You’d think more than 12 years after Nolan’s diagnosis I would be used to plans either having to be modified or tossed aside altogether, and for the most part I am. But a half-year of craziness and uncertainty, and having Nolan home day after day, has worn me down to the point of having days – sometimes several in a row – when the ol’ fuse is 10 millimeters long when things go awry. Those are the times I’m less patient with Nolan when he needs patience and understanding the most. Those are the times Cindy, who God knows deserves 100 times the number of breaks she’s given me over the years, needs a husband who is positive and not openly wondering – very loudly, as was the case early Tuesday morning – why the hell he is where he is. And, in his mind, also quietly wondering if he could slip out in the middle of the night, relocate in some small town in South Dakota and pull a disappearing act that would put the Witness Protection Plan to shame.
I admit that during my very low moments I’ve wondered what life would look like if I’d stuck to my original life plan, or something similar to it. Then I realize what a disaster it would be.
Cindy has been a calming influence in my life, which you likely never would have guessed by reading this post or some of my other posts over the last few months. She’s patient and forgiving when I have my really difficult moments. She helps me realize that we’re going to tackle this lifelong challenge together.
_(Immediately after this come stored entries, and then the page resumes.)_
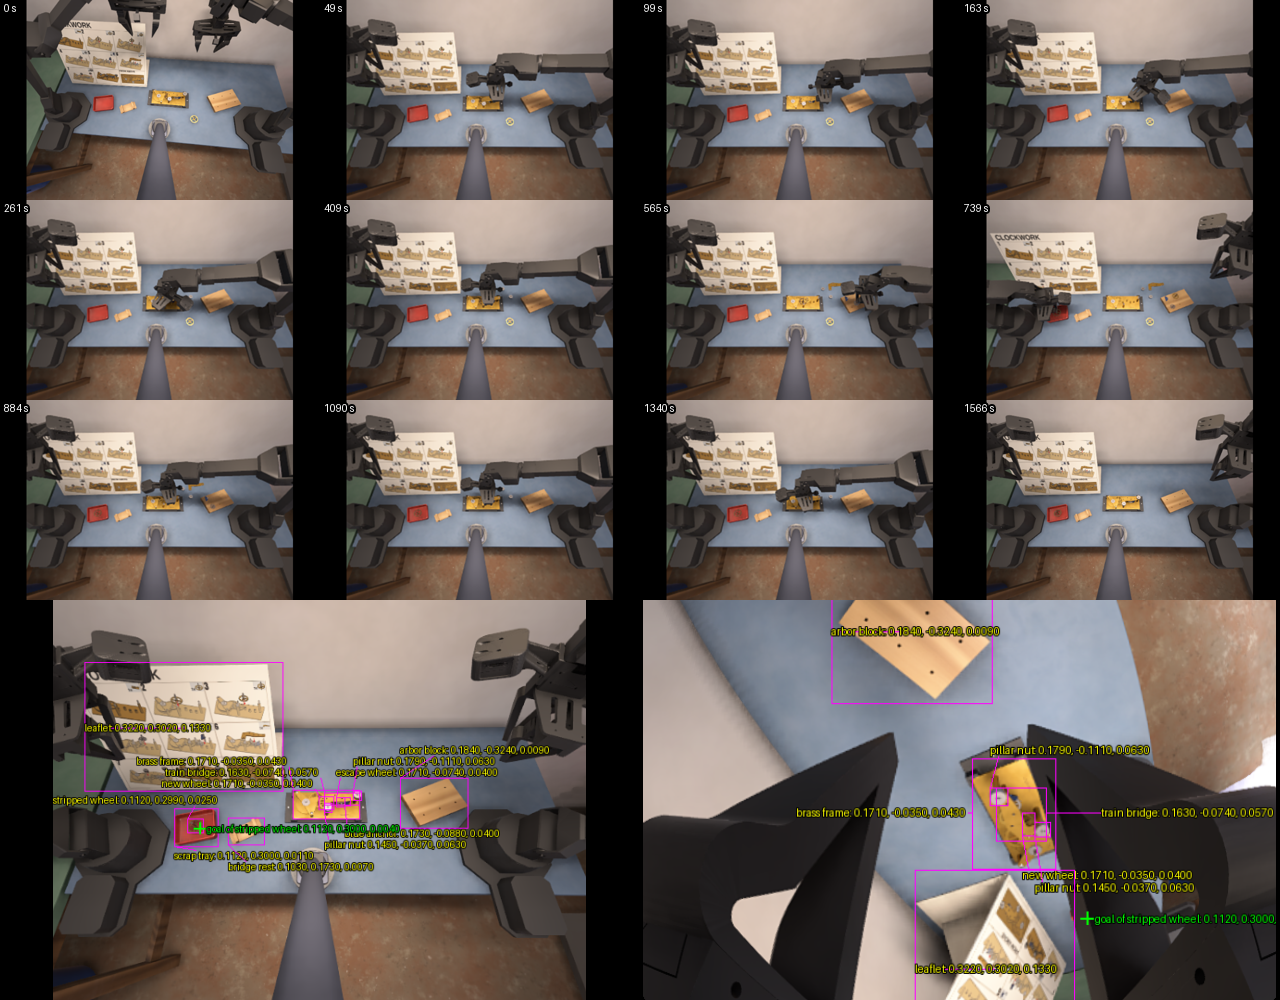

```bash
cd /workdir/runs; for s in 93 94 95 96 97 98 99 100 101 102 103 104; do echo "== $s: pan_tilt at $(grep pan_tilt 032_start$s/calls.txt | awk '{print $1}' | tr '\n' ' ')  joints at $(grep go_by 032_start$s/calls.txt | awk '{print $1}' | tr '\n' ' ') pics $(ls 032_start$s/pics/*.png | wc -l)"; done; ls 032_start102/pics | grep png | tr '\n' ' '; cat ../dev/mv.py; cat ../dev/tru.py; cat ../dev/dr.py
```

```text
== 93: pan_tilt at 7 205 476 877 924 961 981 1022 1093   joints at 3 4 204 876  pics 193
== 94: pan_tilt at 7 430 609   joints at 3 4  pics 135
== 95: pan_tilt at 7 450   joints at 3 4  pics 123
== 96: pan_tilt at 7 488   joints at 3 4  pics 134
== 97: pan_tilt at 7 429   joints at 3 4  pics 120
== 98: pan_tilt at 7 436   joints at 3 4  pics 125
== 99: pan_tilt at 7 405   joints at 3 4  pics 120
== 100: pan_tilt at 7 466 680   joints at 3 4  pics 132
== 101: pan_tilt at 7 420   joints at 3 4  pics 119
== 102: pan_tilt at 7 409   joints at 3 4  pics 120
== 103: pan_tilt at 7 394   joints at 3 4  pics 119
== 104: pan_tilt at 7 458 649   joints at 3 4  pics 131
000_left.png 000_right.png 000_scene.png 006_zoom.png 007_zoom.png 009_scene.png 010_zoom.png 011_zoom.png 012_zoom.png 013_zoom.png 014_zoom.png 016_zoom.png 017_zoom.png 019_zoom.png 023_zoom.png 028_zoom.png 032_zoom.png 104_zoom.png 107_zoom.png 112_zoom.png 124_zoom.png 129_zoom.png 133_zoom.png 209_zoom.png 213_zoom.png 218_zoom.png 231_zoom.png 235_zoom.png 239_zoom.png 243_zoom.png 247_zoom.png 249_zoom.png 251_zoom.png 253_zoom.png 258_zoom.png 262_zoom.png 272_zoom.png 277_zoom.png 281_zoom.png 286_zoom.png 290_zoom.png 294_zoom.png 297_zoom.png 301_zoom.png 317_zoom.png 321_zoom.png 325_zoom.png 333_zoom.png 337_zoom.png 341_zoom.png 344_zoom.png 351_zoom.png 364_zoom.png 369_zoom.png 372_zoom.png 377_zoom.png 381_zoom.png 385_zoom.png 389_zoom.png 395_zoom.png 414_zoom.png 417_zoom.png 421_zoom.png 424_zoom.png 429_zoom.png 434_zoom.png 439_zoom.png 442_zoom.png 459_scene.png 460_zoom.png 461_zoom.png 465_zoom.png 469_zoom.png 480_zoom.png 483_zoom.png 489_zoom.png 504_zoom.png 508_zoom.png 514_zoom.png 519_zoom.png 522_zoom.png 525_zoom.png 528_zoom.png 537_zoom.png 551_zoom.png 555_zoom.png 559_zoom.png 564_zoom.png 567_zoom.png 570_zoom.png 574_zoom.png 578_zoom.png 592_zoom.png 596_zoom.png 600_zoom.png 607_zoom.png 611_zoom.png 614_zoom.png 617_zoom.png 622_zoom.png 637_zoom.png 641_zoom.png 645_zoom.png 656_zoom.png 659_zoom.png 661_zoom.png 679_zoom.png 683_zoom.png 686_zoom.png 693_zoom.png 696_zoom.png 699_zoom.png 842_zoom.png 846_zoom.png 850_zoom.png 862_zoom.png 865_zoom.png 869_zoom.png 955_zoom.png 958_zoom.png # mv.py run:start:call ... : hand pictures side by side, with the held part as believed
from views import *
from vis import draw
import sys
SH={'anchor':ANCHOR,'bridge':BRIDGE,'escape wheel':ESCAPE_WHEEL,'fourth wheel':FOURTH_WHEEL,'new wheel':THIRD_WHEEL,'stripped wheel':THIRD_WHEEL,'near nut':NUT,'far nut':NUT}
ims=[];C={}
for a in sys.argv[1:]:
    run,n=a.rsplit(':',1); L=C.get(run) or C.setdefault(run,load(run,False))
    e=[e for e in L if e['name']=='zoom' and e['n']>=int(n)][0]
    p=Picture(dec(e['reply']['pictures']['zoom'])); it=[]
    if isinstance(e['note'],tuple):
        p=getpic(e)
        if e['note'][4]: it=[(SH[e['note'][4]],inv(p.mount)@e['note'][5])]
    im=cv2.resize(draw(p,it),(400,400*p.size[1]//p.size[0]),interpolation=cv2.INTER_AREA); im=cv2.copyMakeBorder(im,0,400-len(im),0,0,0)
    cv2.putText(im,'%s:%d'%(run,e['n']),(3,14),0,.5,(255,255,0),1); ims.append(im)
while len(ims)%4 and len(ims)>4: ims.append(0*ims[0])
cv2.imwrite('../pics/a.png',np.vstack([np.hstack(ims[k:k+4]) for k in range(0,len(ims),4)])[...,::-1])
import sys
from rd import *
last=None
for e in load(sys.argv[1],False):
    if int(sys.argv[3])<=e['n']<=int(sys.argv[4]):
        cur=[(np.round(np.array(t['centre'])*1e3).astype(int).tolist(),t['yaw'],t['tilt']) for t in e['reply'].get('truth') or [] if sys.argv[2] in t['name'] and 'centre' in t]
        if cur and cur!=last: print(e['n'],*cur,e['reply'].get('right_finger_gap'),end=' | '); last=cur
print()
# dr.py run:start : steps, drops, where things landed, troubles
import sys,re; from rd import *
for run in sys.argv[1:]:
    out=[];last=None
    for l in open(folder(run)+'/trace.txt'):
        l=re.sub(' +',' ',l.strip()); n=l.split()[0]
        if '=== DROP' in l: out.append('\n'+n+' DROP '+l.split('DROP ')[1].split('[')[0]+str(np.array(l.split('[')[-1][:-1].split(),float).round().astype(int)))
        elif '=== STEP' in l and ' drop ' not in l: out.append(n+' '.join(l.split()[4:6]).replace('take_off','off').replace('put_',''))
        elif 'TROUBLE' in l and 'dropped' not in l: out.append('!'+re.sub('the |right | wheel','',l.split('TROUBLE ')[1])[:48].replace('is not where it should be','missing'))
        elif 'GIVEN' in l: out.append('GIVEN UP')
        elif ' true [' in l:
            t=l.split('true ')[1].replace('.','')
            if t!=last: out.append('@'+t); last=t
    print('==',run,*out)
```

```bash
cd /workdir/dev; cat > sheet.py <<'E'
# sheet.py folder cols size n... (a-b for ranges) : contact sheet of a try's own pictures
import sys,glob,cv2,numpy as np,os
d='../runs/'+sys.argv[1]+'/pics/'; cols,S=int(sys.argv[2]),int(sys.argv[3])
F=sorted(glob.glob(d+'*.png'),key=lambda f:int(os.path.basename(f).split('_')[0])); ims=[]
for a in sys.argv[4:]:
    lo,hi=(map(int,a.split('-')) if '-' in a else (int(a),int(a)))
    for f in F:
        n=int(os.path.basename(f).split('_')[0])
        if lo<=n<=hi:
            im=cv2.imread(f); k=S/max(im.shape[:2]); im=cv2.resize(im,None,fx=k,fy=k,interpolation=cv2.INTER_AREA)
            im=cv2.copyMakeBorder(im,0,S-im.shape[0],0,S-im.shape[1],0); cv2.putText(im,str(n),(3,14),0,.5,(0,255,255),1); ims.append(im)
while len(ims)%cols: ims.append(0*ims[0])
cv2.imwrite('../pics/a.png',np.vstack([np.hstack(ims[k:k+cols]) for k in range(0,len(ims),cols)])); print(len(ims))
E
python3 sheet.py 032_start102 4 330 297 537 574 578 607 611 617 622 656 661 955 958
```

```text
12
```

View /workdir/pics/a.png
And Nolan? Sure, having a son with Autism has taught me to show empathy toward individuals with disabilities. But more important, he has shown me unconditional love and trust. He knows that dad will take him for a car ride and a treat when he really needs one. He knows that dad will come along willingly when he takes him by the arm and pulls him toward the street because he wants to take a walk through the neighborhood. I’d like to believe that for the most part he’s enjoyed being home with me since mid-March, and that he’ll miss me when he’s gone for close to eight hours a day, five days a week.
All of us really would benefit from Nolan returning to a school day routine. Tuesday was difficult. We did our best to try to prepare Nolan for finally returning to school this morning. We’d like to believe that an extra day at home will mean the transition to his new school will go a lot better than if we had sent him Tuesday.
I’m trying to envision and plan that Cindy, Nolan and I all will have a good day today. I have to remind myself that while might not happen, everything still will be OK.